Monday, February 27, 2012

Differing Thoughts on Empires


Getting ready in the early AM.  Finally got a decent night's sleep.  Morning is when I usually get a touch of caffeine into my system, take my aspirin and other quack nostrums, and spend a moment to think.  This morning it is on the thoughts of empire
Dmitry Orlov has had a remarkable run comparing the fall of the US empire with the fall of the USSR.  The Archdruid wrote a recent post on the subject that has some merit.

I think that the sexy empires that we like to compare ourselves with are Rome and the British Empire.  We have fond places in our hearts for these two and even have the fasces  on the wall in the House of Representatives and the Senate to prove the point.

Dmitry made significant debating points by having us take an uncomfortable look at the none too seemly parallels between the US and the Soviet Union.  Made for excellent reading (he does write quite well), but while the parallels are there, it really doesn't seem to fit that well.

Nope.  I think that the empire that has some merit in referencing relative to our current straits is the Napoleonic Empire.   Military in nature, expansionary by principle, missionary in its zeal.

Now, there are going to be all kinds of people who will be aghast at this idea, and I will probably even be willing to concede the great majority of their debating points.  Nonetheless, I want to put the Napoleonic French model as a possible trajectory for it's American Cousine.  

Napoleon was a superb military commander with an excellent press corps.  Whenever he was against reasonably competent commanders, he managed to lose a fair amount of the time, but the press corps that he had subsumed made quick work burying the idea of his fallibility.  Egypt, the Peninsular War, Aspern-Essling, Leipzig, and the Invasion of Russia all showed the marks of a mortal.

What he did was operate an oversize military in a manner that used the resources of the states to provide for a core.   The seizure of power was done the old fashioned way, by sucking up to a revolutionary political force and then throwing a coup d'etat.
  
 Post-Napoleon France did not whither away, it stayed a major player.  You might even be able to argue that it remains a major player. 

No, what Napoleon was most capable of was the forging of a concordat between a radical revolutionary movement and a focused military.  The military will rarely lose in such venues 




2 comments:

russell1200 said...

Napolean is tough to figure out. On the one hand he was very aggressive, but on the other hand France had been subject to invasion by a number of large coalitions, and the allied countries were not exactly always the nicest people themselves.
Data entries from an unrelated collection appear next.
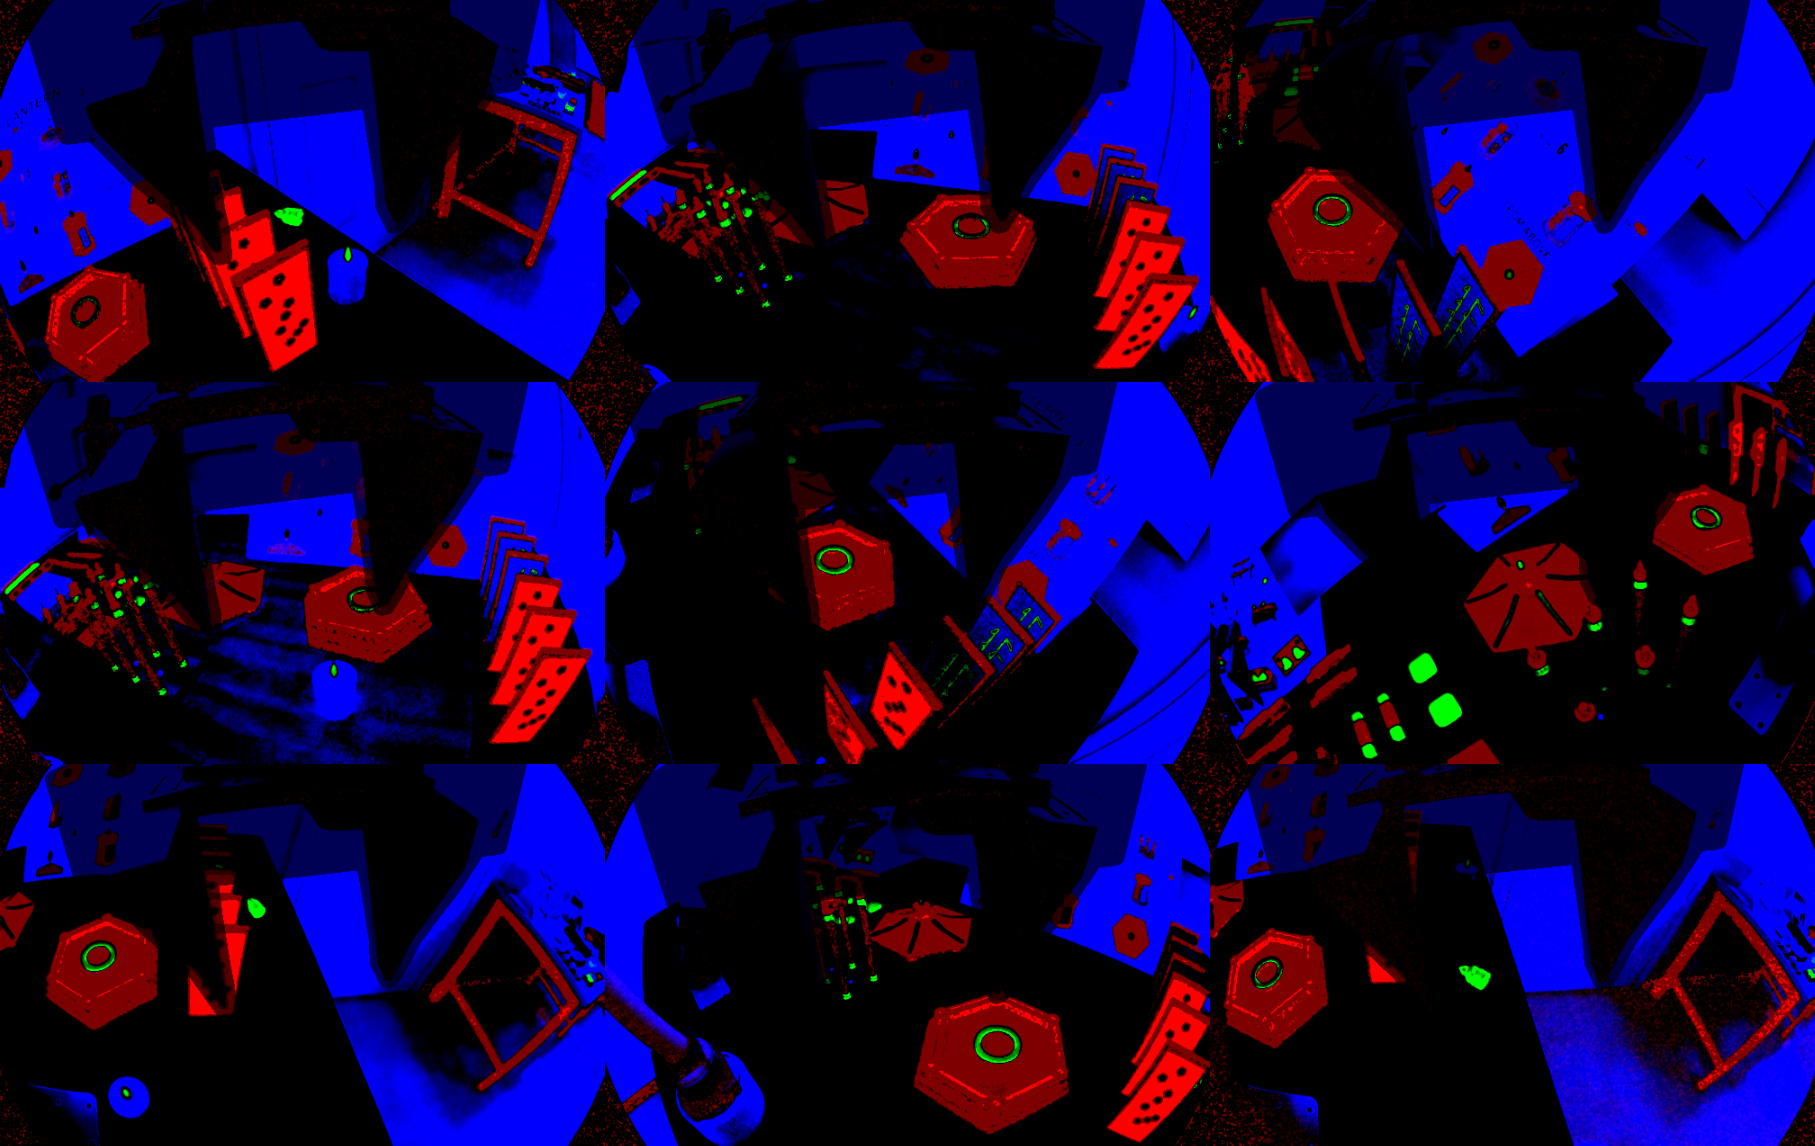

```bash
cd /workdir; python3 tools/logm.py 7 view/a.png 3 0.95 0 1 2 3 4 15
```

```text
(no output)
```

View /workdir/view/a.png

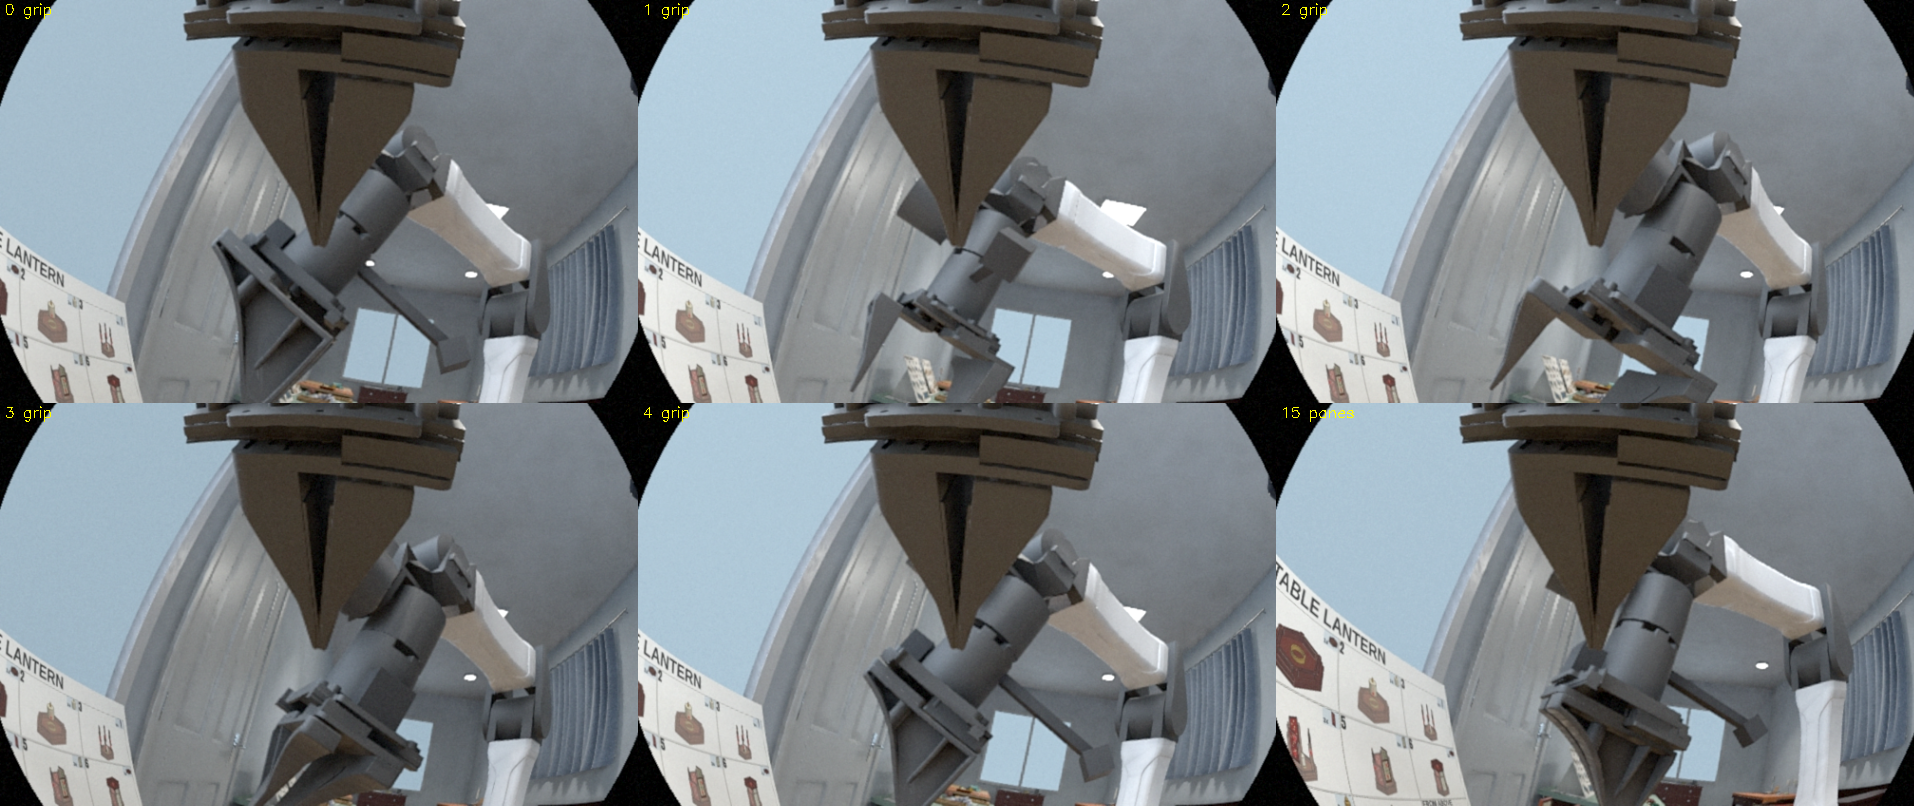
Napoleon was not present at the loses in Spain, and the French did not withdraw until after the Russian fiasco. Aspern Esling was only a loss in the sense that it was not the usual crushing French victory. Eylau was an earlier bloody draw. Berezina during the retreat of 1812 is sited by some, but I don't know much about it.

Leipzig, where he faced an enormous coalition is often sited as his first loss as well.

Napoleon did not win all the time, but he won most of the time, and he never lost when the odds were even close to even.

I don't see much Napoleonic brilliance from our military. Our norm seems to be bloody stalemates that we fight to exhaustion.

Mayberry said...

Seems to be some resemblance to Lord Obammy, at least where the press is concerned. The difference lies in that Napoleon wanted victory. Obammy simply wants to line the pockets of his military-industrial complex handlers, and therefore his as well. With a splash of socialist utopia on top, to appease his base (and his own beliefs).